Les autorités tentent de répondre par des opérations ciblées contre les réseaux, des saisies massives d’armes et de drogue, mais le phénomène persiste. Les experts pointent du doigt la porosité des frontières européennes pour les flux de stupéfiants, ainsi que l’arrivée de nouvelles substances synthétiques qui exacerbent les rivalités.

Vers une résolution de l’affaire ?

À ce jour, l’enquête se poursuit avec détermination. Les trois suspects principaux restent au centre des investigations, mais le silence ambiant freine les progrès. Les magistrats instructeurs espèrent que des preuves matérielles supplémentaires – traces ADN, vidéosurveillance complémentaire, écoutes – permettront de consolider le dossier.

Pour la famille de Mohand B., la quête de vérité s’ajoute au deuil. Pourquoi cet homme, qui semblait vouloir tourner la page, a-t-il été rattrapé par son passé ? Qui a commandité cet acte ? Ces questions hantent sans doute les nuits de ceux qui restent. Dans les quartiers concernés, le sentiment d’insécurité grandit, et la peur que d’autres drames similaires se produisent reste palpable.
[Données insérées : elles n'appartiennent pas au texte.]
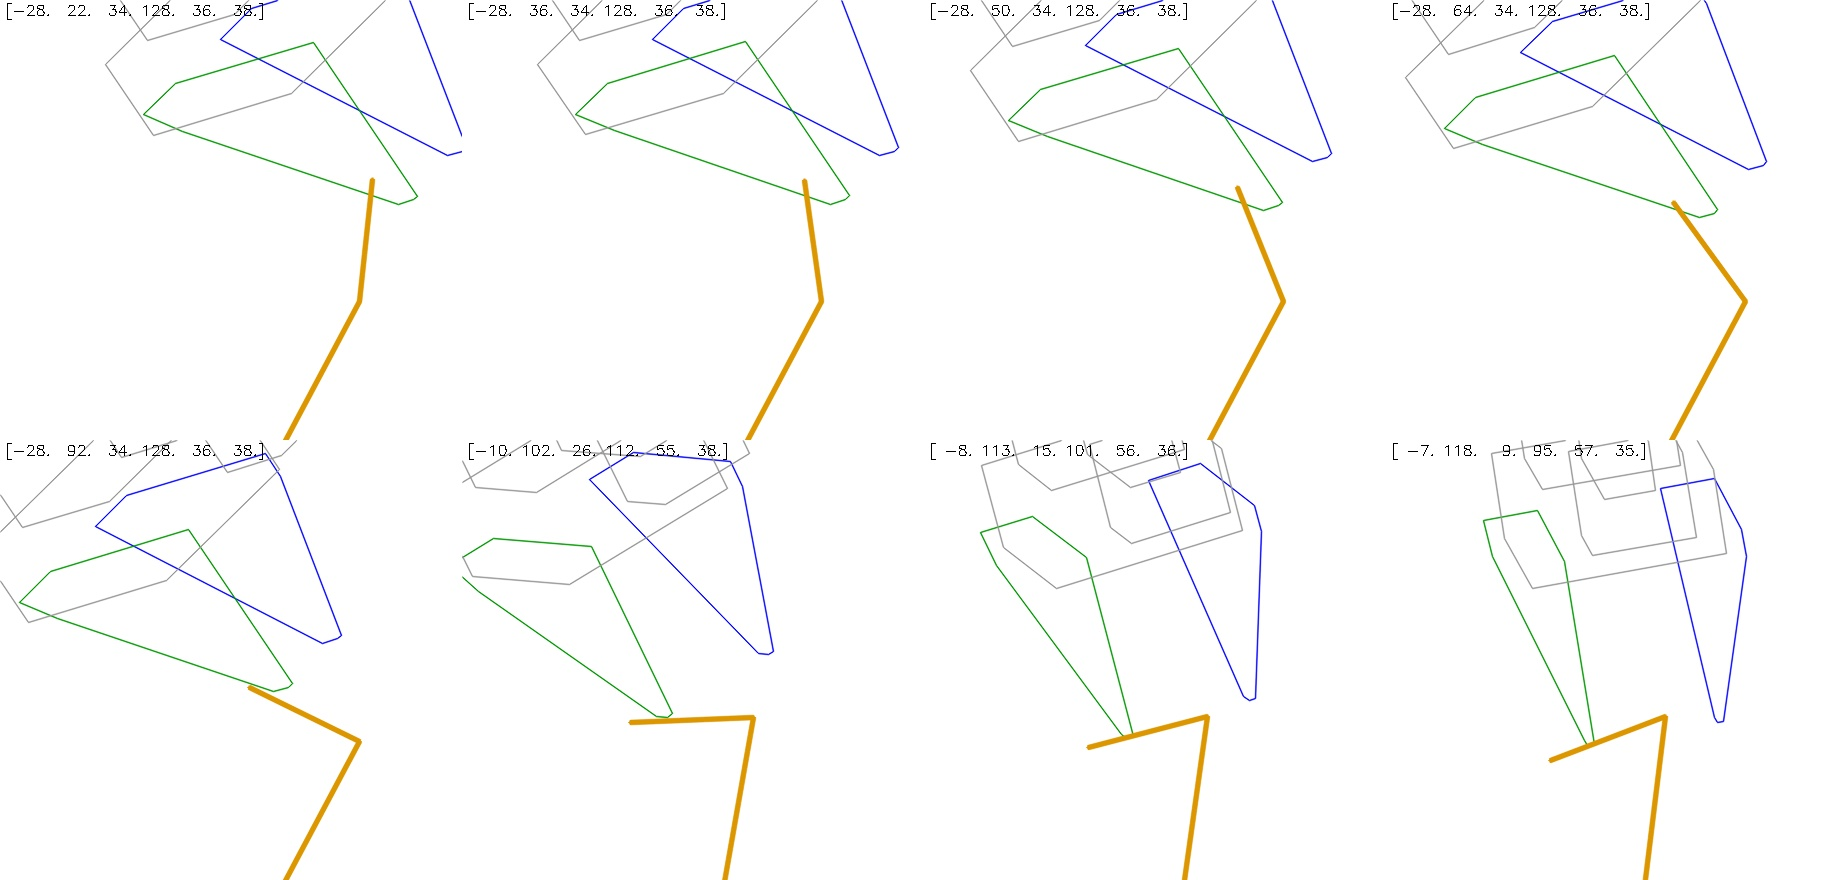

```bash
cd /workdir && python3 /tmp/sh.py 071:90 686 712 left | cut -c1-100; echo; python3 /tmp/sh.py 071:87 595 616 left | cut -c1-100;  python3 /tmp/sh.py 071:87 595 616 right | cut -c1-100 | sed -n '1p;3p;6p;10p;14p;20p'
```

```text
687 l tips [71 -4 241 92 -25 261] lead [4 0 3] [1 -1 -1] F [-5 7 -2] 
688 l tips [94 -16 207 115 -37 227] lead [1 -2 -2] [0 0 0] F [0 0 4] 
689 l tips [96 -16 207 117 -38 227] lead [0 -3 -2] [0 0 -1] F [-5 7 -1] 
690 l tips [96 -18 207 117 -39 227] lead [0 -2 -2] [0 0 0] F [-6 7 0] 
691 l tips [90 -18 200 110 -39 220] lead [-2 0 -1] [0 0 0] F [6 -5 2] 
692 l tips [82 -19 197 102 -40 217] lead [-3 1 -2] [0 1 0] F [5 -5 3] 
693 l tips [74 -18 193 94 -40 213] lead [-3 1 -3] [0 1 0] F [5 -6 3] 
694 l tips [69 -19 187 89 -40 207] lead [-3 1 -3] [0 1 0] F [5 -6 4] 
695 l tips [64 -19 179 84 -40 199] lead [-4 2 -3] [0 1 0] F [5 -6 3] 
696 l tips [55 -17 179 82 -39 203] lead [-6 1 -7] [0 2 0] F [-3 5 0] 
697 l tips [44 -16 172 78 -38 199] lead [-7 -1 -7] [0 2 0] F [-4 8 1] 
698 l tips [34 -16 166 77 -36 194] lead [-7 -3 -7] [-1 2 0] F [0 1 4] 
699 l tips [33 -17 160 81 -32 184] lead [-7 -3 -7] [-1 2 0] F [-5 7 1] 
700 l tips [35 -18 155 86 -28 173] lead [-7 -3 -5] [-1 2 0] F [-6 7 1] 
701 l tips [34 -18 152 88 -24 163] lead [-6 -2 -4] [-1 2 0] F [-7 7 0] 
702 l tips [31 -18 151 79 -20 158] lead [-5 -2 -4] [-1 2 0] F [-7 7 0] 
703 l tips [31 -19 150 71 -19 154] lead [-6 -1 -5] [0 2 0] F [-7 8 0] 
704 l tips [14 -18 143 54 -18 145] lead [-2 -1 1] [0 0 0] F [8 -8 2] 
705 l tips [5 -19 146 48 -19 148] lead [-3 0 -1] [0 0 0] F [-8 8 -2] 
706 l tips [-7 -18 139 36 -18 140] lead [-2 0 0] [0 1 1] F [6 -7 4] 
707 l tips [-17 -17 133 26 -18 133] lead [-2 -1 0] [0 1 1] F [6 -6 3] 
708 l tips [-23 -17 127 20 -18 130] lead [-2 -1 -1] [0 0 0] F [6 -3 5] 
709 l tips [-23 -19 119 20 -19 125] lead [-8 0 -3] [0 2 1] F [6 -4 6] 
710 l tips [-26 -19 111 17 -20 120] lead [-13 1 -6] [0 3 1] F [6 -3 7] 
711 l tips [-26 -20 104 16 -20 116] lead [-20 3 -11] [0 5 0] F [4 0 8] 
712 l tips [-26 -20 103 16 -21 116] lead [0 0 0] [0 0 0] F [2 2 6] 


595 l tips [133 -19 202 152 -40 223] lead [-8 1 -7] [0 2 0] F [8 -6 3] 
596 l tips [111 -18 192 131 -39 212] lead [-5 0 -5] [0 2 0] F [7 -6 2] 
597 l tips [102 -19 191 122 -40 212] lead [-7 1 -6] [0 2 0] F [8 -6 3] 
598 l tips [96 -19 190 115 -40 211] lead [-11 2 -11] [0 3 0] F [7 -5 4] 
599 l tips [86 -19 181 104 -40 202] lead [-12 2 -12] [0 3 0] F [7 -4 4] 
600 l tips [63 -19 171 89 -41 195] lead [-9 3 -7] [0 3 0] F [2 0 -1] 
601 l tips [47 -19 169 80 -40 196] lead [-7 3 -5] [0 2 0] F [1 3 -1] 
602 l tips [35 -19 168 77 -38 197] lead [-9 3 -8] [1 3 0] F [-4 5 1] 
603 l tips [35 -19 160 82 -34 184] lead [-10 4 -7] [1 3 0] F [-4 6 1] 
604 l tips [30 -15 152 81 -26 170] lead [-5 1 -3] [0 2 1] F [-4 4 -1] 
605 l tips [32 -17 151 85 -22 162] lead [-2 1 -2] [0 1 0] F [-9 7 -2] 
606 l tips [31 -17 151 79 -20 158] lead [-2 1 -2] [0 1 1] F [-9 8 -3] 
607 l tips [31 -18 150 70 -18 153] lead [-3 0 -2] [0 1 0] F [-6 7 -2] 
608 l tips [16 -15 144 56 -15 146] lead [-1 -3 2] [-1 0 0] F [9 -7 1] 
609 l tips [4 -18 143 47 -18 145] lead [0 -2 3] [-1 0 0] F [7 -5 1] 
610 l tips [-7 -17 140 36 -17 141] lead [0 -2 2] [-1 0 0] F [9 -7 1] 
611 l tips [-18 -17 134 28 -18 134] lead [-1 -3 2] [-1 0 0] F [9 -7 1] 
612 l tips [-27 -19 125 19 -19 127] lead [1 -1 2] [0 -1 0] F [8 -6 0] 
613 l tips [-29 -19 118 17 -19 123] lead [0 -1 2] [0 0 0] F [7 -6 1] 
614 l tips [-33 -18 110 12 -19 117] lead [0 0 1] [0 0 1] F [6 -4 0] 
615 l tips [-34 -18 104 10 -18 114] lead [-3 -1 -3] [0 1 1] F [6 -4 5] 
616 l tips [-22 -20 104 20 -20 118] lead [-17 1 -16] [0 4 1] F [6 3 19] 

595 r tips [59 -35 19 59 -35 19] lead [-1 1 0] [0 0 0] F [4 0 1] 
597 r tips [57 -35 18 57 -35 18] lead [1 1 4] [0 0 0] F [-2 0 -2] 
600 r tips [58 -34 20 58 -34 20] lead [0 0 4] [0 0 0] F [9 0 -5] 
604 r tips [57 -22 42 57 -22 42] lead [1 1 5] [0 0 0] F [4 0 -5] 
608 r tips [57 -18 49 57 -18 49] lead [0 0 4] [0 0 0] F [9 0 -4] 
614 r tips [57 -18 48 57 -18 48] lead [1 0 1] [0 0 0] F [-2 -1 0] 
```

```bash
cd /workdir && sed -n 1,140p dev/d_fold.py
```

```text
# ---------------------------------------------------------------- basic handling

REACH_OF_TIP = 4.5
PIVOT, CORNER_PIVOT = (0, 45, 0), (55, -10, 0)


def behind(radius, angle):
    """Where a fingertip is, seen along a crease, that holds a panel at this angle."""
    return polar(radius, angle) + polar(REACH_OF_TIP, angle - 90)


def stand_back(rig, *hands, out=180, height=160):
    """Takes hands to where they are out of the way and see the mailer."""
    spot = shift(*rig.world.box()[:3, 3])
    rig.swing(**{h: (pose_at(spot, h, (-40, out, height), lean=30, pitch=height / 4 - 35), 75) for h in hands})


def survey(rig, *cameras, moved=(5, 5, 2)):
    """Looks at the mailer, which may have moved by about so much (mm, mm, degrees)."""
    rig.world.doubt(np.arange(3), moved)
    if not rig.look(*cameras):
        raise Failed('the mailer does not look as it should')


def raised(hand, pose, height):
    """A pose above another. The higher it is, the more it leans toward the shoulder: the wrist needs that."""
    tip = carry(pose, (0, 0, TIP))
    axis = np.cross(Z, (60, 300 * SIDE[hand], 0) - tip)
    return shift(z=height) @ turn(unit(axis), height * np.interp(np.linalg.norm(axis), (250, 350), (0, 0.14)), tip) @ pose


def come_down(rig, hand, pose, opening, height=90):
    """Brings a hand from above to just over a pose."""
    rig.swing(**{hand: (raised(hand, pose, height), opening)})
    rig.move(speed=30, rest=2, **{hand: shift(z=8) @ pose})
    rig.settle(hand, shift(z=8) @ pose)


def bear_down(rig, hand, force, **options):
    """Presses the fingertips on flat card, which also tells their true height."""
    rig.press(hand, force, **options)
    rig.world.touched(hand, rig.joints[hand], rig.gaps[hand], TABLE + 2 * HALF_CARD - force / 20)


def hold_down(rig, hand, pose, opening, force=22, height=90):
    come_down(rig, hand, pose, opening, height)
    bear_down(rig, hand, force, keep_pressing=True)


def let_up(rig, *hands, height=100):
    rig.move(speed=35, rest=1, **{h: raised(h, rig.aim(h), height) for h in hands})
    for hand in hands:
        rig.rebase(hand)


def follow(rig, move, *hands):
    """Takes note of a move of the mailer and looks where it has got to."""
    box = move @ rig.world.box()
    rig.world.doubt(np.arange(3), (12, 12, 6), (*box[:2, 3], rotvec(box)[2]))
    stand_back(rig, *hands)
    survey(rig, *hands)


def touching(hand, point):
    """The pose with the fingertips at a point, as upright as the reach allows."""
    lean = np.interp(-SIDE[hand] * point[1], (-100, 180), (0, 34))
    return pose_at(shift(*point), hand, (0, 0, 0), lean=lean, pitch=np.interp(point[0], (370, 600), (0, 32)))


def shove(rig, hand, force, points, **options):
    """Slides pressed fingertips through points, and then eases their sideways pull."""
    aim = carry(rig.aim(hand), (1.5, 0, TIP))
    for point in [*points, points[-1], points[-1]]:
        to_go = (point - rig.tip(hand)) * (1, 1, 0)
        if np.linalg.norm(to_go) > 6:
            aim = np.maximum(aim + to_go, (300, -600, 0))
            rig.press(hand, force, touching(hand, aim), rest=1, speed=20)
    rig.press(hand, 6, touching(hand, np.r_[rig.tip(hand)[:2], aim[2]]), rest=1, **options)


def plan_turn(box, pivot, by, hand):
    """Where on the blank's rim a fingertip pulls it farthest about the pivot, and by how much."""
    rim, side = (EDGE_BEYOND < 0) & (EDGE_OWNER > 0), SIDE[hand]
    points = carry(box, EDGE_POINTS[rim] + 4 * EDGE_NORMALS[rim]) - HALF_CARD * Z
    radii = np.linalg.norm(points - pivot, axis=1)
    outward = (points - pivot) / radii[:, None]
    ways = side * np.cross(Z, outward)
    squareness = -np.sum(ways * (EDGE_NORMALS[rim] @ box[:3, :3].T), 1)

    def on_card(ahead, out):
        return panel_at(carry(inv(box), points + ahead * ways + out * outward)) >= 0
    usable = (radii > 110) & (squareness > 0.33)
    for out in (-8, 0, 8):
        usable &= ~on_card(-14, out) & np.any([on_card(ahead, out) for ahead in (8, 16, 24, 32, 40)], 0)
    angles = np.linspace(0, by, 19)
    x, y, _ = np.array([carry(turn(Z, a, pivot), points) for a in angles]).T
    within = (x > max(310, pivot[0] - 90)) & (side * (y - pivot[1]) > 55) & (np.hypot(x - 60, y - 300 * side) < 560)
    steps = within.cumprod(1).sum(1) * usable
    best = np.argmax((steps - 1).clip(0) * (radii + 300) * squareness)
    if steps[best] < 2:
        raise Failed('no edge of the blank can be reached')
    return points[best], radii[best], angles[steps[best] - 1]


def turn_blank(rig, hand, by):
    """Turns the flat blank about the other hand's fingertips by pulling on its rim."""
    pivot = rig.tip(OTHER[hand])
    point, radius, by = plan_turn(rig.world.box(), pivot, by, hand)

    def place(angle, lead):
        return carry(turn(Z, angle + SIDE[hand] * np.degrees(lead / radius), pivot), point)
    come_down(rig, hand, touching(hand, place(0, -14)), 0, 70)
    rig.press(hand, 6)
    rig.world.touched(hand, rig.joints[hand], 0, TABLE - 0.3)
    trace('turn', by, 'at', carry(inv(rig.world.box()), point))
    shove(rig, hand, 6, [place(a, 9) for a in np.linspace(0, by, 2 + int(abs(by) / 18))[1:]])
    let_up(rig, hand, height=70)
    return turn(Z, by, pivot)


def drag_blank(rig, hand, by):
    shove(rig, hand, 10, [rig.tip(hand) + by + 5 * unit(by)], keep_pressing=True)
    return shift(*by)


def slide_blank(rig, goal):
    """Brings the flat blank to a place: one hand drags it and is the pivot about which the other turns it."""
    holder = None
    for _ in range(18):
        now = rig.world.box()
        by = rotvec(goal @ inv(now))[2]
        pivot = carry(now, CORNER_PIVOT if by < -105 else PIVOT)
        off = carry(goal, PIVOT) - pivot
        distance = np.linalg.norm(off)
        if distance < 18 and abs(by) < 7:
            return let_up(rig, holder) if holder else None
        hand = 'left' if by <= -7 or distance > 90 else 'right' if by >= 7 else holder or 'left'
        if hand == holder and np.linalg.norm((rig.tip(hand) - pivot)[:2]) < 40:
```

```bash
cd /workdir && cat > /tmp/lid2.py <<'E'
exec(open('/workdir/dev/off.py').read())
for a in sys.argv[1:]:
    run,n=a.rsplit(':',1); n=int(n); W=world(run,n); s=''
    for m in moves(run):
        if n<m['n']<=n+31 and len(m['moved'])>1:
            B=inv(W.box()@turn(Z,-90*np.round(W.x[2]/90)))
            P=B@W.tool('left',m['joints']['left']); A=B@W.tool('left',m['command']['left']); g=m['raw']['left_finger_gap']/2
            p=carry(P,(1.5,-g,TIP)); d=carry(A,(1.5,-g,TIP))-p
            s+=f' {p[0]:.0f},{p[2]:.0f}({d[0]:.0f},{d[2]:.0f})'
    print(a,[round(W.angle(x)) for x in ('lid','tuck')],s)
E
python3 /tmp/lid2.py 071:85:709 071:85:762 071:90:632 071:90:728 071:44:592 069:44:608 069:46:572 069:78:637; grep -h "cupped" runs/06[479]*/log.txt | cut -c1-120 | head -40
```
Ce meurtre, au-delà de son caractère sordide, interroge sur la capacité de la société à protéger ses membres les plus vulnérables, notamment les enfants innocents pris dans des cycles de violence qu’ils n’ont pas choisis. L’avenir dira si la justice parviendra à percer le voile du mystère qui entoure encore cette exécution glaçante.

Les faits relatés ici reposent sur les éléments connus publiquement à ce stade. L’enquête est en cours et la présomption d’innocence s’applique aux personnes mises en cause.

Ce drame de Nanterre reste gravé dans les mémoires comme un rappel brutal que le passé peut parfois ressurgir de la manière la plus tragique qui soit, laissant derrière lui des vies brisées et un enfant marqué à jamais. Les mois passent, mais l’ombre de ce parking souterrain continue de planer sur une enquête qui peine à livrer tous ses secrets, tandis que la société observe, impuissante, les ravages d’une violence qui semble ne jamais s’arrêter.